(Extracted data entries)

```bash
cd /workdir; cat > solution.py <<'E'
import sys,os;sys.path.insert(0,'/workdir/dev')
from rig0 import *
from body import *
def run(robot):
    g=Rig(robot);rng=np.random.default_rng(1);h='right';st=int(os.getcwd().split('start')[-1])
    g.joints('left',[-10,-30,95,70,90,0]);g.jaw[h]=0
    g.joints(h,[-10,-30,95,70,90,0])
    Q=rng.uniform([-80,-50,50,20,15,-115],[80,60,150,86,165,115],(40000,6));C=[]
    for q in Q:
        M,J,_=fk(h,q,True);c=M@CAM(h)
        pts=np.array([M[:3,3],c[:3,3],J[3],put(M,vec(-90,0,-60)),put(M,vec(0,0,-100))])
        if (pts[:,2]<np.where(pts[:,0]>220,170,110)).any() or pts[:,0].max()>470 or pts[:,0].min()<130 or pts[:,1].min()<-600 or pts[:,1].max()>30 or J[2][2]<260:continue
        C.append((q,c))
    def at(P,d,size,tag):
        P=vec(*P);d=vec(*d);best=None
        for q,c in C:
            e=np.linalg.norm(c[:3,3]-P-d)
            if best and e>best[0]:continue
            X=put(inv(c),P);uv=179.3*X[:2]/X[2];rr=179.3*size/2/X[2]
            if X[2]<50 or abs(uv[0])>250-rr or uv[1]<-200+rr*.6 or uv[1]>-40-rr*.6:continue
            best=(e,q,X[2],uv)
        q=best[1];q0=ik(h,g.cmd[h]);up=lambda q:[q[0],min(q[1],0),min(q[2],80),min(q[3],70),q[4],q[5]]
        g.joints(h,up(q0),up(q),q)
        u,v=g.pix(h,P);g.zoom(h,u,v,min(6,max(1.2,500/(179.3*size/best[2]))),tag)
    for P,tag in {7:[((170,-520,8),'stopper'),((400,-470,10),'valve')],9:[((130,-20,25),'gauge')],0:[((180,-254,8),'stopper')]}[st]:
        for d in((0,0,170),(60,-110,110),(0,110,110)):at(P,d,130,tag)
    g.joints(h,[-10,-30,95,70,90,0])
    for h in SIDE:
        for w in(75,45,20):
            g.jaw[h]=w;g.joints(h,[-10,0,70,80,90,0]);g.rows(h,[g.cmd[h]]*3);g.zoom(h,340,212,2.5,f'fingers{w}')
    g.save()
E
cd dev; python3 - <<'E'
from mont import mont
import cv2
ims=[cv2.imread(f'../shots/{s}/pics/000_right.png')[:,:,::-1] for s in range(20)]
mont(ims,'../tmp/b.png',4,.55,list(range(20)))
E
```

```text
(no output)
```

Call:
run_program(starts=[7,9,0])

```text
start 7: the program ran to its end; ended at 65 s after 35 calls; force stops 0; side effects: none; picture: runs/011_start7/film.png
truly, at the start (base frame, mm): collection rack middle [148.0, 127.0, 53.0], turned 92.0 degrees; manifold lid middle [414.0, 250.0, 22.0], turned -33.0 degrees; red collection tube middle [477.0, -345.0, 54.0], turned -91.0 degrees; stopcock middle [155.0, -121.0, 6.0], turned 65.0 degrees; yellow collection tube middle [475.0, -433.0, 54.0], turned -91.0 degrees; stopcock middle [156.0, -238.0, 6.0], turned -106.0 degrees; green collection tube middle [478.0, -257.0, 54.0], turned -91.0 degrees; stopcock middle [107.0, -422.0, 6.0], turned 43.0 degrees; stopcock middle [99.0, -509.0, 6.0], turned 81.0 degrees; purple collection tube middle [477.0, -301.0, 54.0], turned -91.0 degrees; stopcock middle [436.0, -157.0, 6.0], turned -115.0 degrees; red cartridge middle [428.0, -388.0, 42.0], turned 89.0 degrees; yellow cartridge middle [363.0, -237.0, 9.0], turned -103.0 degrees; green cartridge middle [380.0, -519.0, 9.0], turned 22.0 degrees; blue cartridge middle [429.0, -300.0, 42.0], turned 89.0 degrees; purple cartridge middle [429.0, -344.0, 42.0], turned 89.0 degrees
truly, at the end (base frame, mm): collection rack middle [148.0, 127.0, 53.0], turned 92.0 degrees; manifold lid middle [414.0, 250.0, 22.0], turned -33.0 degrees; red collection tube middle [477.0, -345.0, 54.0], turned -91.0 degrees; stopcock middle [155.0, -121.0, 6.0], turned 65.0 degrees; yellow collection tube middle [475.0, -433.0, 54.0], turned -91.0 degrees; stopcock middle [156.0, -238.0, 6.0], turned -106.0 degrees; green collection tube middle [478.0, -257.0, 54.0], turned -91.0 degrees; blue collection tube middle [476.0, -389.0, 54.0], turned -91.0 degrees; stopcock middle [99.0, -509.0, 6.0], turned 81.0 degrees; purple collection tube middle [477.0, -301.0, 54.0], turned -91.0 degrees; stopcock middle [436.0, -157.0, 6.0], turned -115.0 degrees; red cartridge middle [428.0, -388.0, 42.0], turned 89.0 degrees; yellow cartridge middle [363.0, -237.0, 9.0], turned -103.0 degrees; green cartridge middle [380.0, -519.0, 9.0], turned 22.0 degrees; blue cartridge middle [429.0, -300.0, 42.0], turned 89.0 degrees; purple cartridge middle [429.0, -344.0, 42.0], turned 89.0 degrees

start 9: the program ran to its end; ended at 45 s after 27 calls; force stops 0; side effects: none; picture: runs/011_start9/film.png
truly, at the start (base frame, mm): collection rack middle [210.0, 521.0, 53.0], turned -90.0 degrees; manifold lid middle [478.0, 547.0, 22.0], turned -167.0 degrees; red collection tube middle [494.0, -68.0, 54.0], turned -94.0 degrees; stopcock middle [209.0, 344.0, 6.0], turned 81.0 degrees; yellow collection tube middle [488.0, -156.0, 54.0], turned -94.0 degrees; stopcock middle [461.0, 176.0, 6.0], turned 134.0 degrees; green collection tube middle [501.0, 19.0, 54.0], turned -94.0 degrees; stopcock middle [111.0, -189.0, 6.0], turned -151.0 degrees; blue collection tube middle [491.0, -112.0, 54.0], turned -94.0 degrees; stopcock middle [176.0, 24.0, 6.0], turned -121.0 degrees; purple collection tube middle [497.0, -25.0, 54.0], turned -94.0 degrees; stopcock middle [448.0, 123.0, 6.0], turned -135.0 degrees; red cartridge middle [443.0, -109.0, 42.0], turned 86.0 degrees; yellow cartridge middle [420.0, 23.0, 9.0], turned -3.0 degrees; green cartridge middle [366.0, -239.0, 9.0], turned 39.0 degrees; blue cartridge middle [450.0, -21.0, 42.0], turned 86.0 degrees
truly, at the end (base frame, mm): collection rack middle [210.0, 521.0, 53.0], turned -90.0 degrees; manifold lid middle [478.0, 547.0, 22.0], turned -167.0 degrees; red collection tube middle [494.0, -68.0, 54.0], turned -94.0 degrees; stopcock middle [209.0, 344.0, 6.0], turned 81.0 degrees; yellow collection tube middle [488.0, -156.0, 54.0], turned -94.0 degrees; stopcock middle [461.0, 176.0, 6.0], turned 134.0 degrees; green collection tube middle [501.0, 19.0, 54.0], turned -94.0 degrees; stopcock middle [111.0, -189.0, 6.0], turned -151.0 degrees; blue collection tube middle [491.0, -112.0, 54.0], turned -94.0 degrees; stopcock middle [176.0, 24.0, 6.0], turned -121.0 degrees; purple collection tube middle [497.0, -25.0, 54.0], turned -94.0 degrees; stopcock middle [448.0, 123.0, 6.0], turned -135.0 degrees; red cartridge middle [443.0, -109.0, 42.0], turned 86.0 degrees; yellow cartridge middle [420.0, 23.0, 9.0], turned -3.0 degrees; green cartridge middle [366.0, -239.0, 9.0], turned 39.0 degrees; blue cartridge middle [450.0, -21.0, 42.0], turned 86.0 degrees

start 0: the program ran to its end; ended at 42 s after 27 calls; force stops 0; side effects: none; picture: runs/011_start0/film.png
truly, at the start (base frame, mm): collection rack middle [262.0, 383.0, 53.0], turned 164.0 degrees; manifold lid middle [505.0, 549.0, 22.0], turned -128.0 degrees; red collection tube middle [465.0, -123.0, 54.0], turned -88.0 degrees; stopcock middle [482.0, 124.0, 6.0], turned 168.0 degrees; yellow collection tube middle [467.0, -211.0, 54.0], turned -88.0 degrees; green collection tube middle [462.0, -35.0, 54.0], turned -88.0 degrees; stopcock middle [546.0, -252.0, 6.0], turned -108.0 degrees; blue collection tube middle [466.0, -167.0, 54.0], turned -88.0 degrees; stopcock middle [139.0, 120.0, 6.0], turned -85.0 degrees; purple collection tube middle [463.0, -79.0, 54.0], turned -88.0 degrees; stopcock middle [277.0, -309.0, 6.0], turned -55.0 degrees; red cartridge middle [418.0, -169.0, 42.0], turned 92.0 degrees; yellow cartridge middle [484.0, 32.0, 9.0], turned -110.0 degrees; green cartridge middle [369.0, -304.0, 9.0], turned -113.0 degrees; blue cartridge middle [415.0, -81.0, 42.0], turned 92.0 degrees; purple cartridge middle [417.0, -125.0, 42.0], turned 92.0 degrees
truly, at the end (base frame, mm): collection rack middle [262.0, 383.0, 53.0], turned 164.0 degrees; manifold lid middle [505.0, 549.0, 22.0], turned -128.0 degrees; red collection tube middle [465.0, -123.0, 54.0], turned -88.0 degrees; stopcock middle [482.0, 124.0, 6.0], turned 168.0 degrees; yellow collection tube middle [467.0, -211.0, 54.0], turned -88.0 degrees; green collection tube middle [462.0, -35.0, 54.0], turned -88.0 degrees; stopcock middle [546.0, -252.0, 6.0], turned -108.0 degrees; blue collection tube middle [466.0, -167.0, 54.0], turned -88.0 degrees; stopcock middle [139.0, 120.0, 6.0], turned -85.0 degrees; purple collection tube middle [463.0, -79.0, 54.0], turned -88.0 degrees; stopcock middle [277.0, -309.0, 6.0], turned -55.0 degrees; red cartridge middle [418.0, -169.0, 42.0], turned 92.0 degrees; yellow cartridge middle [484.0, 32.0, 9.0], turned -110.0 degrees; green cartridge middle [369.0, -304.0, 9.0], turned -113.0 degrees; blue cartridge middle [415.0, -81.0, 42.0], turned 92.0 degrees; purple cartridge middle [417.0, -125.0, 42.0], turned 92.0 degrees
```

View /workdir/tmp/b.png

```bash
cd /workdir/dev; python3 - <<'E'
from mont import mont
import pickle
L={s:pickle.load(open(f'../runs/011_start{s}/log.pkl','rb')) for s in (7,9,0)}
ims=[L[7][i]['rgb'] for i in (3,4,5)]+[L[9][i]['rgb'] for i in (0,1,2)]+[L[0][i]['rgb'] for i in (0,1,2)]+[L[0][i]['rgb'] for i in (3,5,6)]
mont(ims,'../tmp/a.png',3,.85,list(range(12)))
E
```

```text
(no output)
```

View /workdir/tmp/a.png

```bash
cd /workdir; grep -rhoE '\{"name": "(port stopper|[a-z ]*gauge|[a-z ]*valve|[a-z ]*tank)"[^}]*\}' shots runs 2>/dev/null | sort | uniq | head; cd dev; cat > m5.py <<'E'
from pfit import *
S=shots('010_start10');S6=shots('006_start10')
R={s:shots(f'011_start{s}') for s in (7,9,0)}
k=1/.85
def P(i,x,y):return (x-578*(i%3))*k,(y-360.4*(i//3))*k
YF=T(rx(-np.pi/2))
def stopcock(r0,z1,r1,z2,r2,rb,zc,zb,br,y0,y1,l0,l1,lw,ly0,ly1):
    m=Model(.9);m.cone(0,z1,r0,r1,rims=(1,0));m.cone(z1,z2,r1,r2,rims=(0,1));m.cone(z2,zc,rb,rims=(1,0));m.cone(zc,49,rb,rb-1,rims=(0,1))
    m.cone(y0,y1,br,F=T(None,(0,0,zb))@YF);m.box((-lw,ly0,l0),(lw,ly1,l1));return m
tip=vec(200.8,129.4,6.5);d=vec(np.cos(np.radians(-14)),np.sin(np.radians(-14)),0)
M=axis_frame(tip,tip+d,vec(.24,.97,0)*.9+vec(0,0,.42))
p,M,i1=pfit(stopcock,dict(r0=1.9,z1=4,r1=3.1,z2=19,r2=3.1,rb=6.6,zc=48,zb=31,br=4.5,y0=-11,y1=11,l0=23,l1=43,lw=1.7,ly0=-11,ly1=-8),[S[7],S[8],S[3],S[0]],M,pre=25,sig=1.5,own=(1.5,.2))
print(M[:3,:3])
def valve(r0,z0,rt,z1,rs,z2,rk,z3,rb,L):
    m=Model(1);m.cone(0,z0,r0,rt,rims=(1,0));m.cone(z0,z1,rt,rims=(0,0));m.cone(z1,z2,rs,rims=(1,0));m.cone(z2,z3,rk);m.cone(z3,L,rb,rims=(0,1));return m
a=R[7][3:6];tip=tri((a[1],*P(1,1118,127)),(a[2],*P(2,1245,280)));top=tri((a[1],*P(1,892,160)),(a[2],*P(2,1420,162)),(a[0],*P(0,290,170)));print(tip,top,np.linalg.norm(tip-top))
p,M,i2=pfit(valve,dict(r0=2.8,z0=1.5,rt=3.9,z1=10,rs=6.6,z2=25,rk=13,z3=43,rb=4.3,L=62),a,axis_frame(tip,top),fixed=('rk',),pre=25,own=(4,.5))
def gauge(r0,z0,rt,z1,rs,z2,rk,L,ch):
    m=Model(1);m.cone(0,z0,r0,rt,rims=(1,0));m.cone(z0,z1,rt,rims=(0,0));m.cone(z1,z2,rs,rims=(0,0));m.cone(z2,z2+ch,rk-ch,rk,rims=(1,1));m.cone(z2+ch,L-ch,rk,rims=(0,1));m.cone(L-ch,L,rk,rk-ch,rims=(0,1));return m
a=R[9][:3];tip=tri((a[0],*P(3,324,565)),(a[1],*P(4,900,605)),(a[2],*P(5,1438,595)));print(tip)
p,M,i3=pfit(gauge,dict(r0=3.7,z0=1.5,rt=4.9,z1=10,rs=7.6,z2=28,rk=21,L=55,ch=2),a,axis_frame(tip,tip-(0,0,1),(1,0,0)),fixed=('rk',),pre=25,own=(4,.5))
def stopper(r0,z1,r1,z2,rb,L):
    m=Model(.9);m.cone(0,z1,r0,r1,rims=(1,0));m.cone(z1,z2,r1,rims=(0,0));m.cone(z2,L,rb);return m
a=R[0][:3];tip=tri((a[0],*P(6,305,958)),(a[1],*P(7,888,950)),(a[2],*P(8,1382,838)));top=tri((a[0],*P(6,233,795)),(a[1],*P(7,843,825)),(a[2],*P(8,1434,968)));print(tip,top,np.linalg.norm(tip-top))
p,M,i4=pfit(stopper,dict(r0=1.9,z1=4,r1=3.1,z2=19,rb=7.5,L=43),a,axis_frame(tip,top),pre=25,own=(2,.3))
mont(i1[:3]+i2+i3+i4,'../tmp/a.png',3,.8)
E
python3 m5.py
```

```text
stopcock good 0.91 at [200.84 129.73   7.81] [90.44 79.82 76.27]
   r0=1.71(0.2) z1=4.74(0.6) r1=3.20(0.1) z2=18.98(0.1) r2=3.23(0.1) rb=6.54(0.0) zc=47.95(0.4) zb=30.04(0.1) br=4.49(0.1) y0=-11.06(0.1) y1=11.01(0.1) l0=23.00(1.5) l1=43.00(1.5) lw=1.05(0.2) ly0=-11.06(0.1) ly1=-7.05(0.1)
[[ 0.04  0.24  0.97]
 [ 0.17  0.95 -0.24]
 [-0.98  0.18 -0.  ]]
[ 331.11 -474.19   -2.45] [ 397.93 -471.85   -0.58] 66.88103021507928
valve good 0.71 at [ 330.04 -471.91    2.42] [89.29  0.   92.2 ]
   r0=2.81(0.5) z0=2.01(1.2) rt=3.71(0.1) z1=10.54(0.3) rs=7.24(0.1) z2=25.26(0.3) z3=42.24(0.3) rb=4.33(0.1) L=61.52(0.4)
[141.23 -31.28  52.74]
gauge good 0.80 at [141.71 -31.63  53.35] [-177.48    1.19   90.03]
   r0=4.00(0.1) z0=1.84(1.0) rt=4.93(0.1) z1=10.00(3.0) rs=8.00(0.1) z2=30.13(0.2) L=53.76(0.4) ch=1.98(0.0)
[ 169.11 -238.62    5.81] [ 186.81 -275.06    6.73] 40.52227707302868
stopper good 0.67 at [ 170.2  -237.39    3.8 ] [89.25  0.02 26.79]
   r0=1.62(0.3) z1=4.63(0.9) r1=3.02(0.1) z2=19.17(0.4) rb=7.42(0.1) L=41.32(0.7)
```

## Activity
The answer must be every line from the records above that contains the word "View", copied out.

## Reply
View /workdir/tmp/b.png
View /workdir/tmp/a.png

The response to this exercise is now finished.